12 Fév

Sarane Alexandrian, pensionnaire au lycée Gay-Lussac en temps de guerre, dadaïste et résistant à la campagne

Photo extraite du site à visiter: http://www.sarane-alexandrian.com/SA_Fr/Presentation.html

 

Pendant la Seconde guerre mondiale, le lycée Gay-Lussac abrita – entre autres élèves – un pensionnaire venu de fort loin : Lucien – surnommé Sarane par sa nourrice indienne – Alexandrian, né le 15 juin 1927 à Bagdad où son père avait été nommé stomatologiste du roi par Fayçal Ier. Alors que Sarane est enfant, il est atteint par la poliomyélite, et ses parents décident de l’envoyer se faire soigner en France. Il est accueilli à Paris par sa grand-mère maternelle, Sandrine Collin, et poursuit ses études au lycée Condorcet. L’été 1939, ils partent en vacances à Peyrat-le-Château, où la guerre les surprend. Et comme il faut bien continuer à étudier, Sarane devient pensionnaire au lycée de Limoges (qui compte un peu moins d’un millier de garçons) ce qui, à cette époque, n’est vraiment pas du luxe : les bâtiments sont anciens, humides, les dortoirs grands et mal chauffés, interminables avec leurs lits alignés côte à côte, les WC sont en plein air et à la turque, on se lave tant bien que mal, la nourriture n’est guère appétissante, ni abondante. Nul doute que, comme les autres internes, le jeune homme porte une blouse grise.

Le proviseur de l’établissement est alors Joseph Storck, dont un nom de salle rappelle aujourd’hui la mémoire – il est « Juste parmi les Nations ». Il est en poste de 1938 à 1944, et il sauve de nombreux pensionnaires juifs en leur donnant de fausses identités fabriquées dans son imprimerie clandestine. Il les cache lors des perquisitions de la Gestapo et de la Milice ; il place les jeunes en danger dans des familles d’accueil. Il veille à maintenir le calme au lycée. A la fin de l’année 42, alors que Sarane avait à peine quinze ans, une quarantaine de ses ainés participaient au réseau de résistance dit « 17ème Barreau ».

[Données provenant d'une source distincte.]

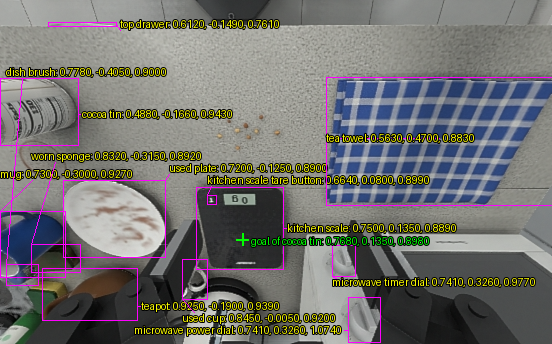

A l’été 1943, le jeune Sarane part en vacances à Peyrat, où il fait la connaissance de Raoul Hausmann, qui y est également réfugié, depuis trois ans, sur les conseils de son ancienne logeuse à Paris, originaire de la petite ville limousine. Pour survivre, menacé car apatride et considéré par les nazis comme un artiste dégénéré, proche de Guingouin et de la Résistance, il donne des leçons d’anglais, d’allemand et d’espagnol. Le jeune pensionnaire de Gay-Lussac ne peut qu’être intéressé par cet ancien membre du groupe des peintres expressionnistes berlinois Der Sturm, fondateur en 1917 de dada à Berlin, inventeur du photomontage, acteur chez Piscator durant la république spartakiste, ami de Bertolt Brecht, Kurt Schwitters, Hans Arp, Max Ernst, Alexandre Dovjenko, Moholy-Nagy et bien d’autres, qui vit à Peyrat avec sa femme Hedwig et entretient une relation avec une jeune fille rencontrée en Limousin, Marthe Prévot.

Sarane Alexandrian a confié : « Lors de nos promenades dans les châtaigneraies, Hausmann m’entretenait pêle-mêle, avec son accent germanique, de choses qu’on n’apprenait pas à l’école. Ce super-anarchiste (…) tournait sans cesse en dérision la dictature du prolétariat, à laquelle il opposait « la proctature du dilétariat », qui représentait l’état d’une société anarchique où tout est permis. »[1] L’élève de Gay-Lu participe à des actions des maquisards du Limousin, comme des opérations de réception d’armes parachutées.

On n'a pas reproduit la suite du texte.